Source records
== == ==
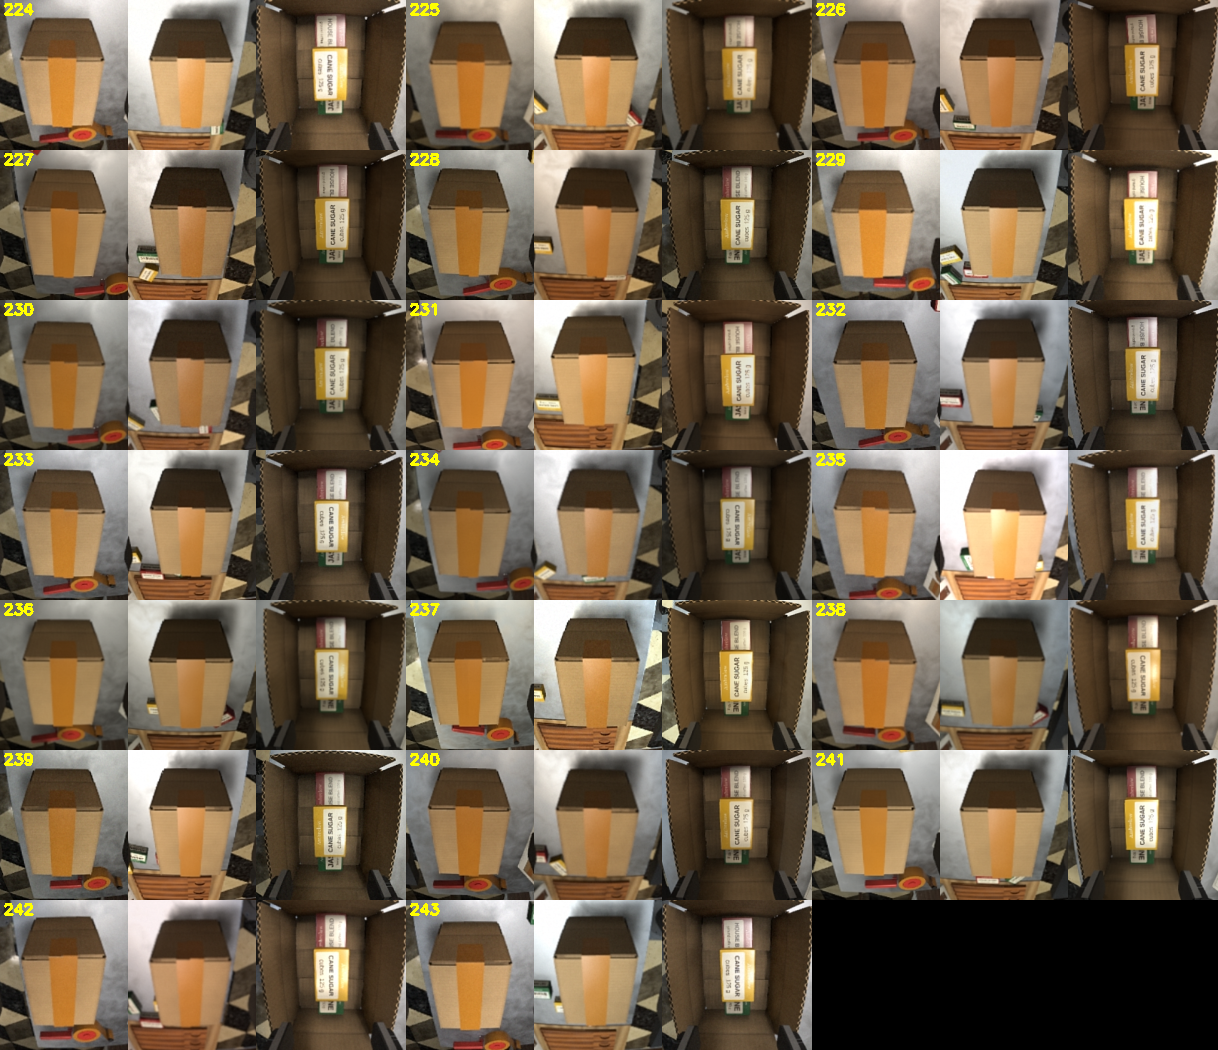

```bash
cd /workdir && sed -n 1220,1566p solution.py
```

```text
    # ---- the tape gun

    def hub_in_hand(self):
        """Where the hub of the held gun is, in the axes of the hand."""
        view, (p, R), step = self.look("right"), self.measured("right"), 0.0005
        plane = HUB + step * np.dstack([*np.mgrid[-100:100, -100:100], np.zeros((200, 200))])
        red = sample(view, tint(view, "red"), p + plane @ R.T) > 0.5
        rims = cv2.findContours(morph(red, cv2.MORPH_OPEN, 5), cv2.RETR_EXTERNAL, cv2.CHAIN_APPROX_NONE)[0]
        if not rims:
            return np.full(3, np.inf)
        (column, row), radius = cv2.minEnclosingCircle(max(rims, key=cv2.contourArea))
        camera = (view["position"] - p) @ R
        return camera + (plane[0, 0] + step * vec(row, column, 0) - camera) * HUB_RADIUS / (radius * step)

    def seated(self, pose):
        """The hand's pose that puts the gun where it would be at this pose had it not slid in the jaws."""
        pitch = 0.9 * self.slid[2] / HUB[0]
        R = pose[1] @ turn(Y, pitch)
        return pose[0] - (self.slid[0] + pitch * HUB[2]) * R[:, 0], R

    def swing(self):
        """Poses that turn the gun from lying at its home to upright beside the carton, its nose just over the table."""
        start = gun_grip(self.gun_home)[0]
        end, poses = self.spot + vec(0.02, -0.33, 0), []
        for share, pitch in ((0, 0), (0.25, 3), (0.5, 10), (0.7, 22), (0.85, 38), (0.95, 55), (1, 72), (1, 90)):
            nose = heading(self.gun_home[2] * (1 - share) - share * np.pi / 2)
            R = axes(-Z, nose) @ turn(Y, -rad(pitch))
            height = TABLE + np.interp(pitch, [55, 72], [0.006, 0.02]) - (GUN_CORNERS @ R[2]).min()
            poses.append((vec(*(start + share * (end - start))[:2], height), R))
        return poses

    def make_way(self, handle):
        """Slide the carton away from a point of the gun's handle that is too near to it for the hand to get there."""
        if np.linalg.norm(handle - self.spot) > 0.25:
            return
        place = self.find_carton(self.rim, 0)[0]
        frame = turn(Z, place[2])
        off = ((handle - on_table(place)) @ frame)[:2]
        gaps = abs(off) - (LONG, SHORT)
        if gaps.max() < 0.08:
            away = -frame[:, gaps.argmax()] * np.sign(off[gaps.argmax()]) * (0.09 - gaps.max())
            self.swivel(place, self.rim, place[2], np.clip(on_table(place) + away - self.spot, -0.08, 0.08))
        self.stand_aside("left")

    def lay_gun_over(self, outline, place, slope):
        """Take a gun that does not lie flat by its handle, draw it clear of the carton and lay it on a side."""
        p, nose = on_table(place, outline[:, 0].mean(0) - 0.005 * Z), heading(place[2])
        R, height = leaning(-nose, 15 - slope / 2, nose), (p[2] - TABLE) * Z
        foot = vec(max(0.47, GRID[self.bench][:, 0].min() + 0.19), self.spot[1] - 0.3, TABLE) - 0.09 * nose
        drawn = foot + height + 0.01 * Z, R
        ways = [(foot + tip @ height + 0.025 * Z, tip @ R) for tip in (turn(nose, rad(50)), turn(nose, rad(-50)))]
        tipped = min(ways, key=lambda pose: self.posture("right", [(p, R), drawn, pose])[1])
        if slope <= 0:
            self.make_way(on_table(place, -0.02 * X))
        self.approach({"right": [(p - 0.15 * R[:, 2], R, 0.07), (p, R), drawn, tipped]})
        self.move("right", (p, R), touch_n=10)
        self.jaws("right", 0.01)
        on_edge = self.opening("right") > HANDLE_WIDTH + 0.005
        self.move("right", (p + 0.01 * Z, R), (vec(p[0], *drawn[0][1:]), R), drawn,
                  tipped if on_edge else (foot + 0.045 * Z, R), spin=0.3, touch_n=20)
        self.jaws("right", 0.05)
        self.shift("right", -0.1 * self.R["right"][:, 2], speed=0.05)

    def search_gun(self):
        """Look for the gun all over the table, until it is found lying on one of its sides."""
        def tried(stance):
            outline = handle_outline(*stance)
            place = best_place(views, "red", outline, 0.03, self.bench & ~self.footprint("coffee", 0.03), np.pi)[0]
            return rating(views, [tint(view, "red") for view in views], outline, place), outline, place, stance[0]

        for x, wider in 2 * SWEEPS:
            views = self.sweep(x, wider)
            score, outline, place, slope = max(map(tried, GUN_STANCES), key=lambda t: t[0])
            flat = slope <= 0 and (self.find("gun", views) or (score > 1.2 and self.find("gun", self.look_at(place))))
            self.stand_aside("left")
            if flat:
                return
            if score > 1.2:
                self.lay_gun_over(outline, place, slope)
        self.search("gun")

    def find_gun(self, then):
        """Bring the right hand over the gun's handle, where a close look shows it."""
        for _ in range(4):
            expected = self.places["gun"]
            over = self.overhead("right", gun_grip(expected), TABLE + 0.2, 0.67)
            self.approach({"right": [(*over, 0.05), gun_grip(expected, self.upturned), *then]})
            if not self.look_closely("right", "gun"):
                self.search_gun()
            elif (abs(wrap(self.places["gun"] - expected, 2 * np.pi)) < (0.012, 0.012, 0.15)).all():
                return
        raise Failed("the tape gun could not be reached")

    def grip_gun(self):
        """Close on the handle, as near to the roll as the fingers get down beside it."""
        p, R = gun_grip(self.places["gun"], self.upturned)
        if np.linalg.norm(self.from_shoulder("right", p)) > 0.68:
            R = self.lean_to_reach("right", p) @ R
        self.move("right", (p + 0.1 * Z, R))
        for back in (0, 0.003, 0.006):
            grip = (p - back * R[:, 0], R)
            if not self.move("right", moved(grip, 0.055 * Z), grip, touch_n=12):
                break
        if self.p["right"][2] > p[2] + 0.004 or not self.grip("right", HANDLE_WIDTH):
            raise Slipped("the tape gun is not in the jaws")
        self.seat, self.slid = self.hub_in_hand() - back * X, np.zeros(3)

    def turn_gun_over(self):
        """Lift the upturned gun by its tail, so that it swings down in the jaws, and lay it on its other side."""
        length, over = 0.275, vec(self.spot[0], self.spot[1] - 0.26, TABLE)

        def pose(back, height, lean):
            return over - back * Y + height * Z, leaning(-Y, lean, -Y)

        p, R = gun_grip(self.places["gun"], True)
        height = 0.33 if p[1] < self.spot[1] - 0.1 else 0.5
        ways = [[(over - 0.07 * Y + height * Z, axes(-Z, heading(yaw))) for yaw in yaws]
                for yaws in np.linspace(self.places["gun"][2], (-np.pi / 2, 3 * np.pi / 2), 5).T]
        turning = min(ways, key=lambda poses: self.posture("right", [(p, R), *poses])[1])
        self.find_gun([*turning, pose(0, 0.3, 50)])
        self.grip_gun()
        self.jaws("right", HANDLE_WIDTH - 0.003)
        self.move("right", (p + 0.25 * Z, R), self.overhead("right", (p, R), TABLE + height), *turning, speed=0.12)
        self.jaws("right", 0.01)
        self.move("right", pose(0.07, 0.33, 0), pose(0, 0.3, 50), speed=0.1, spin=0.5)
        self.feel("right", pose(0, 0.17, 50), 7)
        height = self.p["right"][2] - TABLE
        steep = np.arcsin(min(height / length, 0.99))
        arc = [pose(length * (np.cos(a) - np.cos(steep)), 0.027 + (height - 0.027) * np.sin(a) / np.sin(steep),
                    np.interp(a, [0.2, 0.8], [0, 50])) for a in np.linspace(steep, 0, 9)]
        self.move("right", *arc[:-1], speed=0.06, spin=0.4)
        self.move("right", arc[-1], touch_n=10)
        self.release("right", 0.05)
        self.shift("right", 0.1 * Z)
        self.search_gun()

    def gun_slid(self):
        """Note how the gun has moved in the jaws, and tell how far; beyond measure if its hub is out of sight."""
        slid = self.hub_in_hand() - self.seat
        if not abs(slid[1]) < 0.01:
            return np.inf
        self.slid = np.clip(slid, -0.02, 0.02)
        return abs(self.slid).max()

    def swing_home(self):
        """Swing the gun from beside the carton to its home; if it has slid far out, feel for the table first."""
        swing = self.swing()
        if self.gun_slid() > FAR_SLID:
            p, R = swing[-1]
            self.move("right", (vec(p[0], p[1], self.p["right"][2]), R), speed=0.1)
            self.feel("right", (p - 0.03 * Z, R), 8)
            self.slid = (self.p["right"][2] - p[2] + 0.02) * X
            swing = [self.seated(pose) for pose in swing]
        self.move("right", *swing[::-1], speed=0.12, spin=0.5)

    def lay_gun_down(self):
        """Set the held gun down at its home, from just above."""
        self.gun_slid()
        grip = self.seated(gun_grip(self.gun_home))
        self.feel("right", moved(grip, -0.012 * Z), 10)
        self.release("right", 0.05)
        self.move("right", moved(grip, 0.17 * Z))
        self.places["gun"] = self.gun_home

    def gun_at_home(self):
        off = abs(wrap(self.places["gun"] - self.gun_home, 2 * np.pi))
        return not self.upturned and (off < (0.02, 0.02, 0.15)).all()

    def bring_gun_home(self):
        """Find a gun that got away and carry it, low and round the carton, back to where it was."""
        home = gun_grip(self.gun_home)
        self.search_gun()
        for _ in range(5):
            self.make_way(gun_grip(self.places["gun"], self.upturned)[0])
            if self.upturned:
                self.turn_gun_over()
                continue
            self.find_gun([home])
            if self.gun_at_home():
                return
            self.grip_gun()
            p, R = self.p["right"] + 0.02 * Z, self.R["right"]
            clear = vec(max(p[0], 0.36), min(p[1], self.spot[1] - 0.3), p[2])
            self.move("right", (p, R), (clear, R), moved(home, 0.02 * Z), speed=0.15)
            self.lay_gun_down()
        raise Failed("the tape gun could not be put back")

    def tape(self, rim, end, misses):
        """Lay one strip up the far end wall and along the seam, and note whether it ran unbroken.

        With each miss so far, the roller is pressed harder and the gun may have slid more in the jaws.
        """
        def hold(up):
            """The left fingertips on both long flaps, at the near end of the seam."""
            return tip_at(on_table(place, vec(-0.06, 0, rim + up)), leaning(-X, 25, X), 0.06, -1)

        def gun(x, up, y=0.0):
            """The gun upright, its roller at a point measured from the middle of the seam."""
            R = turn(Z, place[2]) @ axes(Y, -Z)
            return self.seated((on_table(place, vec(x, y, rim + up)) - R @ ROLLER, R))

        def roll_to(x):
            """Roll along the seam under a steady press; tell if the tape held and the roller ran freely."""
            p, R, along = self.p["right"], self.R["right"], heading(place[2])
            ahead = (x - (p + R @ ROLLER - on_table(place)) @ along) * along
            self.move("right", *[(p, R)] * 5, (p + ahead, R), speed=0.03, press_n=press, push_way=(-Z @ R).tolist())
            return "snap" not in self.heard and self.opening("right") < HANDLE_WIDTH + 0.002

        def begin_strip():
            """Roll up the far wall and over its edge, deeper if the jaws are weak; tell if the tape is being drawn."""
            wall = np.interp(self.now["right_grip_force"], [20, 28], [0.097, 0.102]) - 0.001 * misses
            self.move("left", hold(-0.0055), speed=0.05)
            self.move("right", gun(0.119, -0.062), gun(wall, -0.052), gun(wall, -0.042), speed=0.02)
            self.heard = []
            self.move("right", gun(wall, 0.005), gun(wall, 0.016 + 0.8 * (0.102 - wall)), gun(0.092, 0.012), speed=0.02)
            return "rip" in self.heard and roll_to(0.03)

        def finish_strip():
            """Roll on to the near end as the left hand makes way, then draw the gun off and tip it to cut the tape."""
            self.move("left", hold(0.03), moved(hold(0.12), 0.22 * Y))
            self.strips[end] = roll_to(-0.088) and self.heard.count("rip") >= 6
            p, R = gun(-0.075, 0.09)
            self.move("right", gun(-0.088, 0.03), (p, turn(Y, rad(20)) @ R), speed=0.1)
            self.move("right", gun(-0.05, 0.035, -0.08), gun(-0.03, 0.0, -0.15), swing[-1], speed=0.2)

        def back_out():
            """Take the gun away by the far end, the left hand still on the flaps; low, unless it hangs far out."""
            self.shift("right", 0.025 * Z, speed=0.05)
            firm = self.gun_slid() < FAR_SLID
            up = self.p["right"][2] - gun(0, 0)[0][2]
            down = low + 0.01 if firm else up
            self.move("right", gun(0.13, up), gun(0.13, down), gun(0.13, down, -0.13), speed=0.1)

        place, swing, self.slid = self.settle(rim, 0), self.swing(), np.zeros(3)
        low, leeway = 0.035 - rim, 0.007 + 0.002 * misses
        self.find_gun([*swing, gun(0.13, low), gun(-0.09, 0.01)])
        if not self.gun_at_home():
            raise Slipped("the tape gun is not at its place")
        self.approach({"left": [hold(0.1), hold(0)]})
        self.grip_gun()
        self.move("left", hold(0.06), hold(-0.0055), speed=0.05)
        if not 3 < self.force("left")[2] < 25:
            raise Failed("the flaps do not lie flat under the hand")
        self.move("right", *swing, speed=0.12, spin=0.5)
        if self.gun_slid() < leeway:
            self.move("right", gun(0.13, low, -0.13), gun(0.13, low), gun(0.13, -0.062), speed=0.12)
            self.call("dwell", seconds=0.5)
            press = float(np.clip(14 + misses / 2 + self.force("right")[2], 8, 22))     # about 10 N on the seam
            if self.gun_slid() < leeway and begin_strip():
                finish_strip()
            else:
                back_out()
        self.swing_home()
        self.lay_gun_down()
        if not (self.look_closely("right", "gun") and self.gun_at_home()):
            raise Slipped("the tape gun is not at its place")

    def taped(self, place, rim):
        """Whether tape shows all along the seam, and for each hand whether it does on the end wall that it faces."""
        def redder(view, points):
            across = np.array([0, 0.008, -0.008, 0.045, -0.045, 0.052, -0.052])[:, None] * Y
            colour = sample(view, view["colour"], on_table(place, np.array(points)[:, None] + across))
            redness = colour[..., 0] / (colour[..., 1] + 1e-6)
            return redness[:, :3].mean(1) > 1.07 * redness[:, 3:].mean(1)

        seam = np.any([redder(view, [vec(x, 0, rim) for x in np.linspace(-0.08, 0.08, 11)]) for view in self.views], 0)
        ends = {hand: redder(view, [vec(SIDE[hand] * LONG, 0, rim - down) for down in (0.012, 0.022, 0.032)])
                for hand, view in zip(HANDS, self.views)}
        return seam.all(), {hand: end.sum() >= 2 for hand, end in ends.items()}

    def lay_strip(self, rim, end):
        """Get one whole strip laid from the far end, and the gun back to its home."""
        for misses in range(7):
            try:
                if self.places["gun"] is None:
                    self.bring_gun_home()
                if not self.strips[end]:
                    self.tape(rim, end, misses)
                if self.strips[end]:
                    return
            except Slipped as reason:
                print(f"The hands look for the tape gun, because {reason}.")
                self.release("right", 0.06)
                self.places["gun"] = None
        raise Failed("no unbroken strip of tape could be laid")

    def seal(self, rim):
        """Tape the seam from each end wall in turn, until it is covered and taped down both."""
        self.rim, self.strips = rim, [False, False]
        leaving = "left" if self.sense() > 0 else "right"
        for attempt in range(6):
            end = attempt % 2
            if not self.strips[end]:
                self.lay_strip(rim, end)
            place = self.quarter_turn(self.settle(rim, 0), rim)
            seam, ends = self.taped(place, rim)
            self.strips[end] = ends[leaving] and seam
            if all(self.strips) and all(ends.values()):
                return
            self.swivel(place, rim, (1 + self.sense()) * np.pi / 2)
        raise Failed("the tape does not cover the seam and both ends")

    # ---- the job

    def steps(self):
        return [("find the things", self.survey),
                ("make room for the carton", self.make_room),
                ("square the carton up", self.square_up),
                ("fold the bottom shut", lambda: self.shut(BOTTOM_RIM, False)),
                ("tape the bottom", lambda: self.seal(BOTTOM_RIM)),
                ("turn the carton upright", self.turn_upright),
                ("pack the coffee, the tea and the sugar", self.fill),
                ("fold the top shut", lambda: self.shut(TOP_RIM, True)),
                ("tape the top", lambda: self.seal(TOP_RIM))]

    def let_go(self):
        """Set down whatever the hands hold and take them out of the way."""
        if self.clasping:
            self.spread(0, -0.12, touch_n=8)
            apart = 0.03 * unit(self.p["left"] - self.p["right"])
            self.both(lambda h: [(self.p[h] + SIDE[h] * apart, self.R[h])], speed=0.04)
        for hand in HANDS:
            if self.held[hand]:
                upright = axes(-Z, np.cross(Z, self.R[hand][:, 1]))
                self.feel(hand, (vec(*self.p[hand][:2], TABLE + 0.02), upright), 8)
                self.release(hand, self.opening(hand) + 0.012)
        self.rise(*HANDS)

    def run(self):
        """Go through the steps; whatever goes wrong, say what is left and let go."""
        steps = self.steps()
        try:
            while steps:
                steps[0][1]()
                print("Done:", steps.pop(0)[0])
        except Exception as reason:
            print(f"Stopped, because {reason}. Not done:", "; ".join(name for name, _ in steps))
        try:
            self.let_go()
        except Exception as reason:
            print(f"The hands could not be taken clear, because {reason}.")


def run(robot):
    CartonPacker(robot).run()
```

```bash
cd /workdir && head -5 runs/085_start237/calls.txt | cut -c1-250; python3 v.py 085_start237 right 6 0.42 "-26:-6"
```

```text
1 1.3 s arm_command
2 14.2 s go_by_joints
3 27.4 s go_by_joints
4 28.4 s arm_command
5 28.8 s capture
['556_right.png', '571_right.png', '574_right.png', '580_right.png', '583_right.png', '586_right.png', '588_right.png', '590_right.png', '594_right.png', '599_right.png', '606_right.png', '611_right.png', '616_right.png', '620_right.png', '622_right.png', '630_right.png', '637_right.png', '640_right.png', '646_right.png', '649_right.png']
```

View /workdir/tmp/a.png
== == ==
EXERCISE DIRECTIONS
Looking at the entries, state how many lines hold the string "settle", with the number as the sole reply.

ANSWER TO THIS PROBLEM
2